The other psalm of the penitent (xxxii.) has been already referred to in connection with the autobiographical materials which it contains. It is evidently of a later period than the fifty-first. There is no struggle in it; the prayer has been heard, and this is the beginning of the fulfilment of the vow to show forth God's praise. In the earlier he had said, "Then will I teach transgressors the way;" here he says, "I will instruct thee and teach thee in the way which thou shalt go." There he began with the plaintive cry for mercy; here with a burst of praise celebrating the happiness of the pardoned penitent. There we heard the sobs of a man in the very agony of abasement; here we have the story of their blessed issue.
There we had multiplied synonyms for sin, and for the forgiveness which was desired; here it is the many-sided preciousness of forgiveness possessed which runs over in various yet equivalent phrases. There the highest point to which he could climb was the assurance that a bruised heart was accepted, and the bones broken might still rejoice. Here the very first word is of blessedness, and the close summons the righteous to exuberant joy. The one is a psalm of wailing; the other, to use its own words, a "song of deliverance."

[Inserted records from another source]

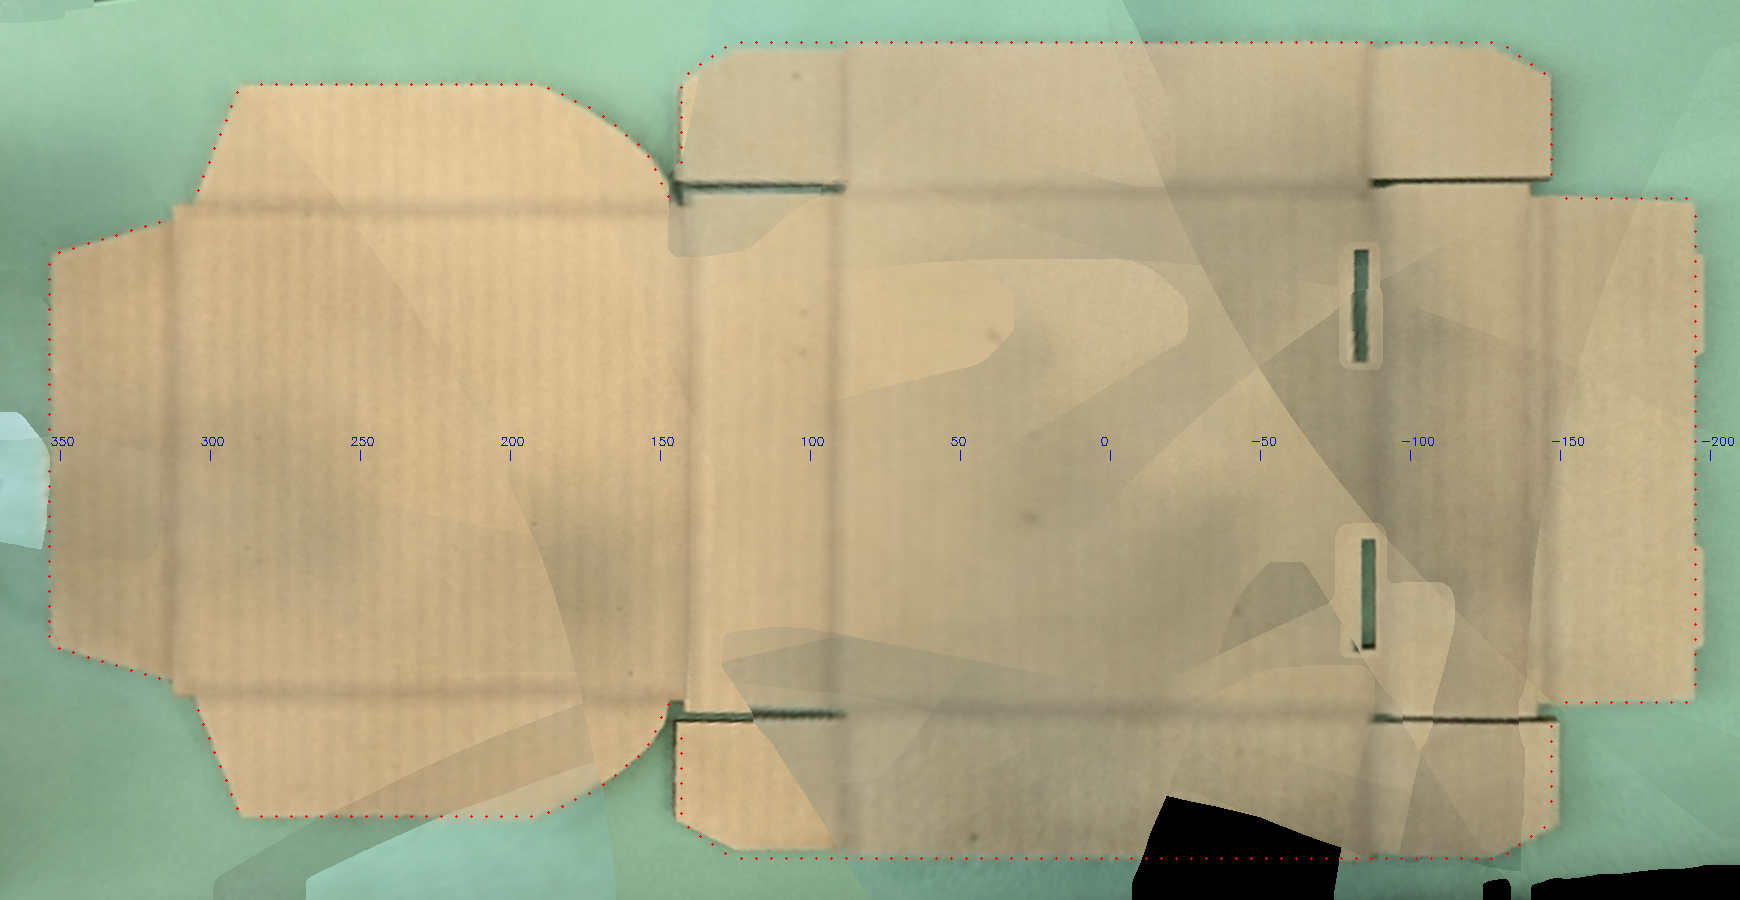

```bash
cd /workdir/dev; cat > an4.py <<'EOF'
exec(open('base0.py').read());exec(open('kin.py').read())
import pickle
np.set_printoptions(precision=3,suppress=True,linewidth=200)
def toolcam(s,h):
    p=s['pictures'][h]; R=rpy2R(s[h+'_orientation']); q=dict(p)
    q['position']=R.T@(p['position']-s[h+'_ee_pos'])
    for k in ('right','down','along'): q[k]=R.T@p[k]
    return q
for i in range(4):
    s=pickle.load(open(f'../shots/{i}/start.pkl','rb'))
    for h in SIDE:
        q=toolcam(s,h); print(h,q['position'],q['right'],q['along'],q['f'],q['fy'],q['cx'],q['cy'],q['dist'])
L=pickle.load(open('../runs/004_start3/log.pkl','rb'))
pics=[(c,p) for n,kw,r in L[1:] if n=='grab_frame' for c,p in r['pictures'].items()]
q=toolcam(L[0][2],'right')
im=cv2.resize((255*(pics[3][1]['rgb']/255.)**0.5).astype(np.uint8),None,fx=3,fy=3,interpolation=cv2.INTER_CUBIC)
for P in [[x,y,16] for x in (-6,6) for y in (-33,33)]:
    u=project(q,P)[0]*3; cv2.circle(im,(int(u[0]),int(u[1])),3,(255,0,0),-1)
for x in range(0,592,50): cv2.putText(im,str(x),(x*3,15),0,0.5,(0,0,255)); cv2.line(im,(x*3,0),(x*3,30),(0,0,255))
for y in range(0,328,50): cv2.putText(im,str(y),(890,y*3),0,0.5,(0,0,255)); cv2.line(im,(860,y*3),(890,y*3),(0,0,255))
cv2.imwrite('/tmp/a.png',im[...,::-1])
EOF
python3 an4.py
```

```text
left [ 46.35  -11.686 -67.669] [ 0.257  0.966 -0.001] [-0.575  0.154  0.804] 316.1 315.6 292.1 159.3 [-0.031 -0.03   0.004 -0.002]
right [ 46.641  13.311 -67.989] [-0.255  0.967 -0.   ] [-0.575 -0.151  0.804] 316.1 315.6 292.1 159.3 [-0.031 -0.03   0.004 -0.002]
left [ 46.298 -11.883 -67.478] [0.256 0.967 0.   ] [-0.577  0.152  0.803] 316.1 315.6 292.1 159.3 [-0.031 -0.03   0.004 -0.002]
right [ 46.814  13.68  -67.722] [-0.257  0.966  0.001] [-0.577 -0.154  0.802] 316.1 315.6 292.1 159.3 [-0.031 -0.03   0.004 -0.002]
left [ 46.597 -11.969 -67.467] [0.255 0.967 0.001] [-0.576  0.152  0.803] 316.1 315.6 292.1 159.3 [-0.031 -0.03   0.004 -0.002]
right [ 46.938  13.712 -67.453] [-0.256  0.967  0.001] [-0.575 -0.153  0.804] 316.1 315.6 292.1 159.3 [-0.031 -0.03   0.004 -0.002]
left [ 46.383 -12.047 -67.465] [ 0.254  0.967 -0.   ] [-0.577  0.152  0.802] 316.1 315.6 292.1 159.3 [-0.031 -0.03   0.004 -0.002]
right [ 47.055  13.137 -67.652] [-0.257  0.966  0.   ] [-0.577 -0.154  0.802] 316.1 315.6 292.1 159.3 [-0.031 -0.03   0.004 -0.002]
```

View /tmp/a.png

What glad consciousness that he himself is the happy man whom he describes rings in the melodious variations of the one thought of forgiveness in the opening words! How gratefully he draws on the treasures of that recent experience, while he sets it forth as being the "taking away" of sin, as if it were the removal of a solid something, or the lifting of a burden off his back; and as the "covering" of sin, as if it were the wrapping of its ugliness in thick folds that hide it for ever even from the all-seeing Eye; and as the "non-reckoning" of sin, as if it were the discharge of a debt! What vivid memory of past misery in the awful portrait of his impenitent self, already referred to—on which the mind dwells in silence, while the musical accompaniment (as directed by the "selah") touches some plaintive minor or grating discord!
How noble and eloquent the brief words (echo of the historical narrative) that tell the full and swift forgiveness that followed simple confession—and how effectively the music again comes in, prolonging the thought and rejoicing in the pardon! How sure he is that his experience is of priceless value to the world for all time, when he sees in his absolution a motive that will draw all the godly nearer to their Helper in heaven! How full his heart is of praise, that he cannot but go back again to his own story, and rejoice in God his hiding-place —whose past wondrous love assures him that in the future songs of deliverance will ring him round, and all his path be encompassed with music of praise.
So ends the more personal part of the psalm. A more didactic portion follows, the generalization of that. Possibly the voice which now speaks is a higher than David's. "I will instruct thee and teach thee in the way which thou shalt go. I will guide thee with mine eye," scarcely sounds like words meant to be understood as spoken by him. They are the promise from heaven of a gentle teaching to the pardoned man, which will instruct by no severity, but by patient schooling; which will direct by no harsh authority, but by that loving glance that is enough for those who love, and is all too subtle and delicate to be perceived by any other.
Such gracious direction is not for the psalmist alone, but it needs a spirit in harmony with God to understand it. For others there can be nothing higher than mere force, the discipline of sorrow, the bridle in the hard mouth, the whip for the stiff back. The choice for all men is through penitence and forgiveness to rise to the true position of men, capable of receiving and obeying a spiritual guidance, which appeals to the heart, and gently subdues the will, or by stubborn impenitence to fall to the level of brutes, that can only be held in by a halter and driven by a lash. And because this is the alternative, therefore "Many sorrows shall be to the wicked; but he that trusteth in the Lord, mercy shall compass him about."
And then the psalm ends with a great cry of gladness, three times reiterated, like the voice of a herald on some festal day of a nation: "Rejoice in Jehovah! and leap for joy, O righteous! and gladly shout, all ye upright in heart!"